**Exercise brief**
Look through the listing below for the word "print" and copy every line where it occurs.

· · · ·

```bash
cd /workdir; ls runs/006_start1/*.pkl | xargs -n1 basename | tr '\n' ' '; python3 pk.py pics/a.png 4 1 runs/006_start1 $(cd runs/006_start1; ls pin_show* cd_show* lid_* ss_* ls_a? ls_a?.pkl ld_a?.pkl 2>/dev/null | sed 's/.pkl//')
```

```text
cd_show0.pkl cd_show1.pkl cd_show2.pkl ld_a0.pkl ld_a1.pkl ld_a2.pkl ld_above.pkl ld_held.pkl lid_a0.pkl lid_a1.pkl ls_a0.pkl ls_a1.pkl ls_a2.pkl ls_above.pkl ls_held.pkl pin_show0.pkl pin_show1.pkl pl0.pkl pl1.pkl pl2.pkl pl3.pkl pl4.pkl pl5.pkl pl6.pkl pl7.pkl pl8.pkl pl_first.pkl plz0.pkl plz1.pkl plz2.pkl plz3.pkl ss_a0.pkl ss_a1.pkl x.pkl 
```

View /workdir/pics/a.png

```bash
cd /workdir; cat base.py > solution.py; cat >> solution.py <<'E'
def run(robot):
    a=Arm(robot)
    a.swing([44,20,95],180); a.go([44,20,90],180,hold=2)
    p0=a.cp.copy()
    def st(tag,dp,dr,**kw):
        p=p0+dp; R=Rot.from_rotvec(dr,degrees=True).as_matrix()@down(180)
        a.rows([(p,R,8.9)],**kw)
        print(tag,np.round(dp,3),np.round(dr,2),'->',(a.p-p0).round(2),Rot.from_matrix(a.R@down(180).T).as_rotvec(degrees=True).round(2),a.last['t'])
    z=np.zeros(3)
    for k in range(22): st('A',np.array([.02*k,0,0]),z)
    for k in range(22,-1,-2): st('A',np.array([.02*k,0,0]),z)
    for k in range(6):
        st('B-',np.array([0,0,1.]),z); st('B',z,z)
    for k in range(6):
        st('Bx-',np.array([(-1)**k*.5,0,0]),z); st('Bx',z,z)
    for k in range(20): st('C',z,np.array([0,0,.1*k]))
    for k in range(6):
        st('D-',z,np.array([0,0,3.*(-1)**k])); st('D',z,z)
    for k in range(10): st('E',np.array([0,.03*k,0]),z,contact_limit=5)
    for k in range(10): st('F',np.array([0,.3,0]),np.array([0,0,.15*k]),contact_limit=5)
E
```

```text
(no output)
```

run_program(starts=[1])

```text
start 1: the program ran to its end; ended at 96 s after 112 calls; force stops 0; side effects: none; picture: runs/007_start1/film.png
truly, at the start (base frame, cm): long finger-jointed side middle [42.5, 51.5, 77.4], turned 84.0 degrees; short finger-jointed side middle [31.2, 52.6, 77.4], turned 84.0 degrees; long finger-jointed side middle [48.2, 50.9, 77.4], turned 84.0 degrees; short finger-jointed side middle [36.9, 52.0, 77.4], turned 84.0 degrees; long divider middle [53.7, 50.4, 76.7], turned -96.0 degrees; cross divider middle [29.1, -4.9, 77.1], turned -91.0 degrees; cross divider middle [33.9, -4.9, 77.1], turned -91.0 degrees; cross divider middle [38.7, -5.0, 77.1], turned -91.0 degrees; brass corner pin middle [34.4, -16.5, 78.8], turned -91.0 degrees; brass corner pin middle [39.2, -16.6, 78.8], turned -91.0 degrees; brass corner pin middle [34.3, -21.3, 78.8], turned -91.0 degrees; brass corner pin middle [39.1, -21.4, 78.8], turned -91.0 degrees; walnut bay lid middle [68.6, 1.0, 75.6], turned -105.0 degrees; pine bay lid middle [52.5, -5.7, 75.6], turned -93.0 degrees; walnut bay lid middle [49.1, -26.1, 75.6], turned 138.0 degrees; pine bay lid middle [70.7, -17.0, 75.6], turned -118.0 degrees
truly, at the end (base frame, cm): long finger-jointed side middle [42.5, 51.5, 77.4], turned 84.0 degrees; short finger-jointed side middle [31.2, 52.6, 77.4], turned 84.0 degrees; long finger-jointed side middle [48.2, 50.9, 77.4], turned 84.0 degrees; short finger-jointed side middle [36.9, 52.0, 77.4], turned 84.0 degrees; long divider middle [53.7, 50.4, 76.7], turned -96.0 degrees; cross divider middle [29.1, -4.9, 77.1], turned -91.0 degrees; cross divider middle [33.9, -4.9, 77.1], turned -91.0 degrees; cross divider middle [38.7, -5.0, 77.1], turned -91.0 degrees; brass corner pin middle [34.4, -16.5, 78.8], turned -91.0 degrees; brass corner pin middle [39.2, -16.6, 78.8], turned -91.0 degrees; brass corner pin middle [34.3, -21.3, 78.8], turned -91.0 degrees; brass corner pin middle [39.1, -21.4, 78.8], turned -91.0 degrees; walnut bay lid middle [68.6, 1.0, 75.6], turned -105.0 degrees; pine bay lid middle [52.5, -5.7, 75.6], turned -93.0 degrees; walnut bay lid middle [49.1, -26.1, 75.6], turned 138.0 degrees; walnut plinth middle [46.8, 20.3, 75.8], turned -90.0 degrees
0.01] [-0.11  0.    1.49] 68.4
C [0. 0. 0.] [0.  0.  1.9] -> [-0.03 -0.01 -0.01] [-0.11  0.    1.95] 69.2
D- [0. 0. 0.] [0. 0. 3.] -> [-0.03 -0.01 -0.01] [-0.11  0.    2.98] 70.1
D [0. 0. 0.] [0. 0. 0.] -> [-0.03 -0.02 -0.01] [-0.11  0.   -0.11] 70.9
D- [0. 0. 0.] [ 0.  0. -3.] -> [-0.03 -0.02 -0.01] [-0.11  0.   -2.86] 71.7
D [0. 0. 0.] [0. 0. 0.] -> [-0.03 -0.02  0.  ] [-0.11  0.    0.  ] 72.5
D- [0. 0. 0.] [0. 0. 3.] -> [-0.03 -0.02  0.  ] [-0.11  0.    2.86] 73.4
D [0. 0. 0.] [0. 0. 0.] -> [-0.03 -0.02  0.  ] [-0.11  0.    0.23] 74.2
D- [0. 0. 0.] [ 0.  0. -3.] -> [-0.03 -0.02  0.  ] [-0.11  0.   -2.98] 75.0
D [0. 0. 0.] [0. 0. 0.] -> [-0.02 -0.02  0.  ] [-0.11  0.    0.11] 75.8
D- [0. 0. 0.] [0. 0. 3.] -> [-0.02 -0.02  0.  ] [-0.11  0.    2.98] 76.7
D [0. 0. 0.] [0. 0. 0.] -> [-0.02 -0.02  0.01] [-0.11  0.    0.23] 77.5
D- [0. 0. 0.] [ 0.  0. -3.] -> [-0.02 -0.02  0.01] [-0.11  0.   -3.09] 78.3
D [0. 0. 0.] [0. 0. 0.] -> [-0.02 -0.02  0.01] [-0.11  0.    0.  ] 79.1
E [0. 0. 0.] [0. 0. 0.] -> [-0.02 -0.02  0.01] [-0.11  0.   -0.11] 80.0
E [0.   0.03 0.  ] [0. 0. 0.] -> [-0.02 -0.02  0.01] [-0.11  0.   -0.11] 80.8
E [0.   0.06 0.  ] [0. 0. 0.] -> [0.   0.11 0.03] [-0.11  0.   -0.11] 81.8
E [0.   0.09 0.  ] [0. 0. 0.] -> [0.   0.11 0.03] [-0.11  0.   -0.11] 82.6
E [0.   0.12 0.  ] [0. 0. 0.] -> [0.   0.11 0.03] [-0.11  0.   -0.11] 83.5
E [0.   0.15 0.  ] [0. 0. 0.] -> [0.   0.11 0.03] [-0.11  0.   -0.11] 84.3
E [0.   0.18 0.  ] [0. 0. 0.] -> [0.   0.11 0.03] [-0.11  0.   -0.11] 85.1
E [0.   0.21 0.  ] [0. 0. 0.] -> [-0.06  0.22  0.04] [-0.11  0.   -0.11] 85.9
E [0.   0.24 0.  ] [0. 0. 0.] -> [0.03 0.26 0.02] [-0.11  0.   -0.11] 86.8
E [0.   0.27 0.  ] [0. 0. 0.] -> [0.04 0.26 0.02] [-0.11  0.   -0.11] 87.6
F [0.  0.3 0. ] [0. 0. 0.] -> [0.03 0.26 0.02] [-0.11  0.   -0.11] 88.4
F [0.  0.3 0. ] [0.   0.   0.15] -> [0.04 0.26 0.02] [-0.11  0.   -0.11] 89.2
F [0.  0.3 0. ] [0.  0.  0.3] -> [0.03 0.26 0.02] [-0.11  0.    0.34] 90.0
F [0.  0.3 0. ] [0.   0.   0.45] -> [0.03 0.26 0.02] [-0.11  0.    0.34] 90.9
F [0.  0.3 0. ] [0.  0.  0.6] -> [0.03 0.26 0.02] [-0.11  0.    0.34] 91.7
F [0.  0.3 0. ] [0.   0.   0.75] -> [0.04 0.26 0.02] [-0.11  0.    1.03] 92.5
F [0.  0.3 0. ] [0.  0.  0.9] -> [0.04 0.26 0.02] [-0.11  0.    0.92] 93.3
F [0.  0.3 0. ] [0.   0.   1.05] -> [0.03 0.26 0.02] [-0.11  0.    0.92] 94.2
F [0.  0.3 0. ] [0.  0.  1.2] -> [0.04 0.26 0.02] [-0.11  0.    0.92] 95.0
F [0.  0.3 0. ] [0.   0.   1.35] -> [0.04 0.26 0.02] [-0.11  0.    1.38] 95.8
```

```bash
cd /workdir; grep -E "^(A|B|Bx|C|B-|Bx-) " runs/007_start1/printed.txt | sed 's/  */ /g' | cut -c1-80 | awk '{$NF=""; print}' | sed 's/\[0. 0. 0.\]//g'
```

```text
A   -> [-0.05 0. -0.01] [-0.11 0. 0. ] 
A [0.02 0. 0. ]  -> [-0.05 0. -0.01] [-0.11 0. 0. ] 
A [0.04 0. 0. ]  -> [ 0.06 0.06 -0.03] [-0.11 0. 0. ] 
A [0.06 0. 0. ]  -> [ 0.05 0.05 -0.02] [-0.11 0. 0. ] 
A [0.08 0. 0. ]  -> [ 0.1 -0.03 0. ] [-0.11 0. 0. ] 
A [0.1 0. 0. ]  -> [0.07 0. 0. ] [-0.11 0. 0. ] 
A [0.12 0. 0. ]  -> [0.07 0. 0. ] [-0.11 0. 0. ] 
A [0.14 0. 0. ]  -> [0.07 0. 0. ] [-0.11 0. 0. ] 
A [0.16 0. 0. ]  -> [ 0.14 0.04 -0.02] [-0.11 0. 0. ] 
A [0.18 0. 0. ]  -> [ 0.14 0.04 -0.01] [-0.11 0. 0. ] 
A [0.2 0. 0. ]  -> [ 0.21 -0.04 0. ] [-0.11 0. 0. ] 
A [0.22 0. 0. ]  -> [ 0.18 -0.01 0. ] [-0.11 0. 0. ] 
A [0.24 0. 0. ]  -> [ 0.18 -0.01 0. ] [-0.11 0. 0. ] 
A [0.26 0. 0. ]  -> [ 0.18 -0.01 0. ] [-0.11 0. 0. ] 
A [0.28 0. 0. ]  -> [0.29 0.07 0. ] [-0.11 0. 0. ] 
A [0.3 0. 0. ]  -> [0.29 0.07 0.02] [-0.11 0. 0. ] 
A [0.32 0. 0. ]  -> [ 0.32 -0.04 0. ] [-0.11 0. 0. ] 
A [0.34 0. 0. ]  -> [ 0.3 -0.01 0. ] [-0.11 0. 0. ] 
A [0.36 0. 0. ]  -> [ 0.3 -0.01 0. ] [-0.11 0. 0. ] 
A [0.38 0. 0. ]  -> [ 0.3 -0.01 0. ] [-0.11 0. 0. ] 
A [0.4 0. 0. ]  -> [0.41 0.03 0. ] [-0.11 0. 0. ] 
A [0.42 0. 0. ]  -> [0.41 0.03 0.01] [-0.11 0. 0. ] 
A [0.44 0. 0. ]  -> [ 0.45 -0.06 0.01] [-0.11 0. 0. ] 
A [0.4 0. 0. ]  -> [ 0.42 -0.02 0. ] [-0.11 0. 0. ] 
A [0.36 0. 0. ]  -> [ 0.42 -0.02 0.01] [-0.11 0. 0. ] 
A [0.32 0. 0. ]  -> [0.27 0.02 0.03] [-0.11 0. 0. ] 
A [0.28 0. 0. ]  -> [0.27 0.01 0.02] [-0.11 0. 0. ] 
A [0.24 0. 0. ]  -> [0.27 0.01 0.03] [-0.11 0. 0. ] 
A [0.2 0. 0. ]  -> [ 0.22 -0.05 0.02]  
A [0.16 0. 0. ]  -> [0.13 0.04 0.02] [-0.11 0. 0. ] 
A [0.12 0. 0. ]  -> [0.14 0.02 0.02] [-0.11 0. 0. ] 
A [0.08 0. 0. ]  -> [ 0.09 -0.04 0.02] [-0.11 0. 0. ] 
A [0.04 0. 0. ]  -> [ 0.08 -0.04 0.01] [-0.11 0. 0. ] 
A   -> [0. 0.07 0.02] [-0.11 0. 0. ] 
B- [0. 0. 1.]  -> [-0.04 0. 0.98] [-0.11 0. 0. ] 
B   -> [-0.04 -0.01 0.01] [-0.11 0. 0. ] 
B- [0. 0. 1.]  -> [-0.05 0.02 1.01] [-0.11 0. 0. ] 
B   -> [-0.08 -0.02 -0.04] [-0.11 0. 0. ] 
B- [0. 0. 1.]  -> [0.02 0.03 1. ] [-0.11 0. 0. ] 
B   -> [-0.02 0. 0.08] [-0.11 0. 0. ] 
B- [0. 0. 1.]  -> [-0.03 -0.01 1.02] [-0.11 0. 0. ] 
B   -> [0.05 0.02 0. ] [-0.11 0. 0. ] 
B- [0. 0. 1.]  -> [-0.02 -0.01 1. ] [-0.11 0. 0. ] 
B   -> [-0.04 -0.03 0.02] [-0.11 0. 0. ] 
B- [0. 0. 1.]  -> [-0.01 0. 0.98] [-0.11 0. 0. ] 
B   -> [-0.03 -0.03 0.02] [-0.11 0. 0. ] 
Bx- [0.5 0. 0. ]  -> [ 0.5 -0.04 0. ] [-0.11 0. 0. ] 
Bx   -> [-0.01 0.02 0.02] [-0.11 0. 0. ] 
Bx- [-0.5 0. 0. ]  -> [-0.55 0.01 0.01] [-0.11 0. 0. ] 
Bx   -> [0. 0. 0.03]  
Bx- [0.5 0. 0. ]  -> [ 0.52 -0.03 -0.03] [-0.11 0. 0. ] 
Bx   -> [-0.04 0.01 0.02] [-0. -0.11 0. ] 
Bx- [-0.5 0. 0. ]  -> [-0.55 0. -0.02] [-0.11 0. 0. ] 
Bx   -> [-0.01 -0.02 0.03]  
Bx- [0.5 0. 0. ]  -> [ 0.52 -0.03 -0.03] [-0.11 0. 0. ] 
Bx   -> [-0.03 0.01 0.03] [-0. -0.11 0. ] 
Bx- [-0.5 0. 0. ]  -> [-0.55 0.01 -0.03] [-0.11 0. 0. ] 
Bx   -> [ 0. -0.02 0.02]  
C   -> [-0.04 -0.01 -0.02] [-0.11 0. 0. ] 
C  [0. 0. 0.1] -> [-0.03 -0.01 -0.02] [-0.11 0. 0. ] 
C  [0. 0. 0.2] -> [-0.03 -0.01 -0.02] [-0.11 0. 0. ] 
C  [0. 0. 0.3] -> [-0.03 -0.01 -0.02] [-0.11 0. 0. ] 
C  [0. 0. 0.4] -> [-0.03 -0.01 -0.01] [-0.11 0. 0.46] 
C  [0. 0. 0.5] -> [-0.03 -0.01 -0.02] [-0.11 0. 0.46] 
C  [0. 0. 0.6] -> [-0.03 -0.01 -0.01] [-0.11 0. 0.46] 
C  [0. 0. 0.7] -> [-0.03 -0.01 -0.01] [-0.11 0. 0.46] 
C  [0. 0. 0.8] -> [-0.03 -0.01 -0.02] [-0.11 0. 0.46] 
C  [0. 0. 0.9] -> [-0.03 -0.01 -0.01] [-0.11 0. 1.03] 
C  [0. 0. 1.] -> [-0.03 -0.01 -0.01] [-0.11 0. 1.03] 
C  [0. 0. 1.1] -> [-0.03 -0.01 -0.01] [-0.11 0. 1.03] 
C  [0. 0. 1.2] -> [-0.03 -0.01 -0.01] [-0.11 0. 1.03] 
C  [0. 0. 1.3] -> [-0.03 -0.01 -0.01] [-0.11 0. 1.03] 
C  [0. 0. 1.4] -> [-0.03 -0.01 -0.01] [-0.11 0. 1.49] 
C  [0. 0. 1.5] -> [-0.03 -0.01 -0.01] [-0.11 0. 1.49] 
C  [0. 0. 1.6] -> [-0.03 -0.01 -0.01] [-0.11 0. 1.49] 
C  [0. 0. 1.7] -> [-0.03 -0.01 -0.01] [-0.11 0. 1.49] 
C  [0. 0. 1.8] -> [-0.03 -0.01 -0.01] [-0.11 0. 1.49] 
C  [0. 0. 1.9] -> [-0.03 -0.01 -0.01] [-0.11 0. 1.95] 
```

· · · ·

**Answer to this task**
        print(tag,np.round(dp,3),np.round(dr,2),'->',(a.p-p0).round(2),Rot.from_matrix(a.R@down(180).T).as_rotvec(degrees=True).round(2),a.last['t'])
cd /workdir; grep -E "^(A|B|Bx|C|B-|Bx-) " runs/007_start1/printed.txt | sed 's/  */ /g' | cut -c1-80 | awk '{$NF=""; print}' | sed 's/\[0. 0. 0.\]//g'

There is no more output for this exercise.